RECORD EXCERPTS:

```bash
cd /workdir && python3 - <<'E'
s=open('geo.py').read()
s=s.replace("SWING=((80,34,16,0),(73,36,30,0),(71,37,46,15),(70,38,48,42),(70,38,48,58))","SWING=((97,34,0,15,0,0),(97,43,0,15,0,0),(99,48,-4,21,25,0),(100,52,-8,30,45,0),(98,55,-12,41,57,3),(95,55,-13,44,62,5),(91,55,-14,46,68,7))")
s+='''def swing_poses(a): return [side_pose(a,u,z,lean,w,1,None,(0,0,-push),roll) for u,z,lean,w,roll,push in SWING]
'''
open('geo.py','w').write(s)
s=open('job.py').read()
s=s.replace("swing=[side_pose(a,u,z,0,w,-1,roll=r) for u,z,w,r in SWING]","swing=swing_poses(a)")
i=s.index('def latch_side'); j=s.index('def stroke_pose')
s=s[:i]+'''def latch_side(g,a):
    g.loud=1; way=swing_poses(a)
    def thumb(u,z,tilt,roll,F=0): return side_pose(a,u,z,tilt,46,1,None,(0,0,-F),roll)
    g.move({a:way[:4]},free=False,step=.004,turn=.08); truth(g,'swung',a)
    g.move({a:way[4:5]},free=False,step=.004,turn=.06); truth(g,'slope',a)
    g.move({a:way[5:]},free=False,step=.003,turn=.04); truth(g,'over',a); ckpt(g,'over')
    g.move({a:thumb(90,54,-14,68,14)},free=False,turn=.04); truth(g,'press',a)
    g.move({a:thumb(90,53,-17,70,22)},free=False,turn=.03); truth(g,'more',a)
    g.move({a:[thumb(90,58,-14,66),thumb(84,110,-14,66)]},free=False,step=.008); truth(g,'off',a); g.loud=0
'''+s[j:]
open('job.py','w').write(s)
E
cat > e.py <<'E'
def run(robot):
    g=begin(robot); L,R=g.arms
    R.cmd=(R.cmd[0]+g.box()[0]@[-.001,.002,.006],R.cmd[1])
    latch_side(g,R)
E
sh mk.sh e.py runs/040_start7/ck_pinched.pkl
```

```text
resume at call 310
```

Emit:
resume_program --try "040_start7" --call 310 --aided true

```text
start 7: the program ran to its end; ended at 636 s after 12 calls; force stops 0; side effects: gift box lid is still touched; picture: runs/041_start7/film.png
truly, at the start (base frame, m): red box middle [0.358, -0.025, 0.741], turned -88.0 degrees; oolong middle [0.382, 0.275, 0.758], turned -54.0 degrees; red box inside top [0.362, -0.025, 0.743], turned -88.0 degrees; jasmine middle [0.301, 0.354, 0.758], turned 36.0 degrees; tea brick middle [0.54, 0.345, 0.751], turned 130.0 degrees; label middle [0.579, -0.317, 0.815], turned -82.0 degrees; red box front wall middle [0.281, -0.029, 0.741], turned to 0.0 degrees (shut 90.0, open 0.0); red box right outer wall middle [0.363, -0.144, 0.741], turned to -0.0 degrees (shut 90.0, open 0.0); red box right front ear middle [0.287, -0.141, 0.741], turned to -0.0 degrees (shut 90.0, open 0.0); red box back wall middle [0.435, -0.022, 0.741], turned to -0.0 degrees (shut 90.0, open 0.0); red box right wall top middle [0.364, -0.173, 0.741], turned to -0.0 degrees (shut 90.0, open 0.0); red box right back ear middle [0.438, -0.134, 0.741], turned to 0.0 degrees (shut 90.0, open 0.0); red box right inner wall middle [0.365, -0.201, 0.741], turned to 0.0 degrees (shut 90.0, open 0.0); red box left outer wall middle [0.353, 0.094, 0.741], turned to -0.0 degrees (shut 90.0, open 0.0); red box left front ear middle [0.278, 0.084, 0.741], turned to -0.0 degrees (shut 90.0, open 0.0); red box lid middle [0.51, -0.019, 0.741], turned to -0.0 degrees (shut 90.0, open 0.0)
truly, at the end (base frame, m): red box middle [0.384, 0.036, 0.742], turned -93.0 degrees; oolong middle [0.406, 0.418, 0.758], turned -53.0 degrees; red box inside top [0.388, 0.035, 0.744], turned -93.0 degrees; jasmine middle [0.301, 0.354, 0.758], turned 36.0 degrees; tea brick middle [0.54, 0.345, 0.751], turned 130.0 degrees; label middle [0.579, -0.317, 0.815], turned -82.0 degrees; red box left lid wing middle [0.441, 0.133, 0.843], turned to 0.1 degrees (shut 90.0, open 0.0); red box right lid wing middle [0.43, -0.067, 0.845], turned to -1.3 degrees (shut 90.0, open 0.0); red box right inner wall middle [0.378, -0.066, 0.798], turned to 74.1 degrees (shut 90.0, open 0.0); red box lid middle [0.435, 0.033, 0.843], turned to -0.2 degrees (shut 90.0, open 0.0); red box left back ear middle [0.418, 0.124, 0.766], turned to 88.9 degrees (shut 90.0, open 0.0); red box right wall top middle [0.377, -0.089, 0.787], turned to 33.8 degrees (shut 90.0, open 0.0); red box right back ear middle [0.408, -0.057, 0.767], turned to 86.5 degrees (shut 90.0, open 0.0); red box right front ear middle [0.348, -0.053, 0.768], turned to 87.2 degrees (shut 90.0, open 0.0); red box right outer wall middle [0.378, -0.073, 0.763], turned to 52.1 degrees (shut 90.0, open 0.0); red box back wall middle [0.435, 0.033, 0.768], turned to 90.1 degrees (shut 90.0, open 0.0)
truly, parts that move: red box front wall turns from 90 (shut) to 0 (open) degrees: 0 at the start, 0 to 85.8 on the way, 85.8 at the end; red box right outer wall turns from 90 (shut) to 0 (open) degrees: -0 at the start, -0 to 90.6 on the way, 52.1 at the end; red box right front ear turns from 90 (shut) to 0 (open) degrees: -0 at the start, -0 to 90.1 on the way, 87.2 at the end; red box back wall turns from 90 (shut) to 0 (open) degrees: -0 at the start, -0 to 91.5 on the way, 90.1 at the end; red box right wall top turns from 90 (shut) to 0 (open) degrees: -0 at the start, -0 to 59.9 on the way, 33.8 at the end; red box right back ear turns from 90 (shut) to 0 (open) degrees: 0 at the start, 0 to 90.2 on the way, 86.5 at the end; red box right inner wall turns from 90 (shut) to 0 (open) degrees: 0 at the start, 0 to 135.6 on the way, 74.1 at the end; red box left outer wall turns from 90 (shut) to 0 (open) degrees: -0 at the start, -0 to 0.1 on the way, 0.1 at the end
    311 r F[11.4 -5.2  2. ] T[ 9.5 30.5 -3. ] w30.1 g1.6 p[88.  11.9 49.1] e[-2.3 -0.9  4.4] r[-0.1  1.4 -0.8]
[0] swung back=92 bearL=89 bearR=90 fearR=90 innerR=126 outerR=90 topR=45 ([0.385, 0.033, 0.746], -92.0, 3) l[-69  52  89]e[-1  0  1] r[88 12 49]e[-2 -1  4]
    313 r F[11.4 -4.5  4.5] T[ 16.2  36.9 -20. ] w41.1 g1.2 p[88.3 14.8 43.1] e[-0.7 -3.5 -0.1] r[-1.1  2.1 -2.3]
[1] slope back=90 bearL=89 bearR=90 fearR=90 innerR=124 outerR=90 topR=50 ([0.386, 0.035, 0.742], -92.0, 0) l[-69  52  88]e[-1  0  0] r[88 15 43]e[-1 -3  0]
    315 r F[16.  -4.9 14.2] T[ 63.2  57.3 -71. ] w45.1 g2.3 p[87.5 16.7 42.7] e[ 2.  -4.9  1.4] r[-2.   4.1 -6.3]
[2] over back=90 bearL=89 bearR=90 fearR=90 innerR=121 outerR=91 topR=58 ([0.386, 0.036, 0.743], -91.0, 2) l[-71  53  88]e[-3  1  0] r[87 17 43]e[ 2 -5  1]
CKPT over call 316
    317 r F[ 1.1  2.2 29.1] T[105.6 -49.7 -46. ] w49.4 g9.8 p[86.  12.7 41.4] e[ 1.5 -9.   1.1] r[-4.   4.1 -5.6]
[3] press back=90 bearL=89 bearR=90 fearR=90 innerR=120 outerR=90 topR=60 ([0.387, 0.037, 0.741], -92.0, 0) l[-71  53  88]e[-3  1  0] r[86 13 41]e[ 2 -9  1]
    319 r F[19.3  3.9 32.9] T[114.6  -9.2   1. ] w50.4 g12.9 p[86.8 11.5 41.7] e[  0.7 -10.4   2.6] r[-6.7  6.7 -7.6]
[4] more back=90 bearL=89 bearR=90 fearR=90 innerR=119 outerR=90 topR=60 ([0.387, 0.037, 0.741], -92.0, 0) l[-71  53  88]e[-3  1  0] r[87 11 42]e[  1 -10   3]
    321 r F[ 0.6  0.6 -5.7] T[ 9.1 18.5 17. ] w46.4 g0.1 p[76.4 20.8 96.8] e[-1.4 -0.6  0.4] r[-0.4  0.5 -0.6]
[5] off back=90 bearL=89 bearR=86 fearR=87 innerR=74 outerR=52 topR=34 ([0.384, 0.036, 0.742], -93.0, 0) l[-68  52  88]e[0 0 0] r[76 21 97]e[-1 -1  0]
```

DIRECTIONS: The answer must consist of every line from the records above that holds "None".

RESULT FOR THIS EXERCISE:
s+='''def swing_poses(a): return [side_pose(a,u,z,lean,w,1,None,(0,0,-push),roll) for u,z,lean,w,roll,push in SWING]
    def thumb(u,z,tilt,roll,F=0): return side_pose(a,u,z,tilt,46,1,None,(0,0,-F),roll)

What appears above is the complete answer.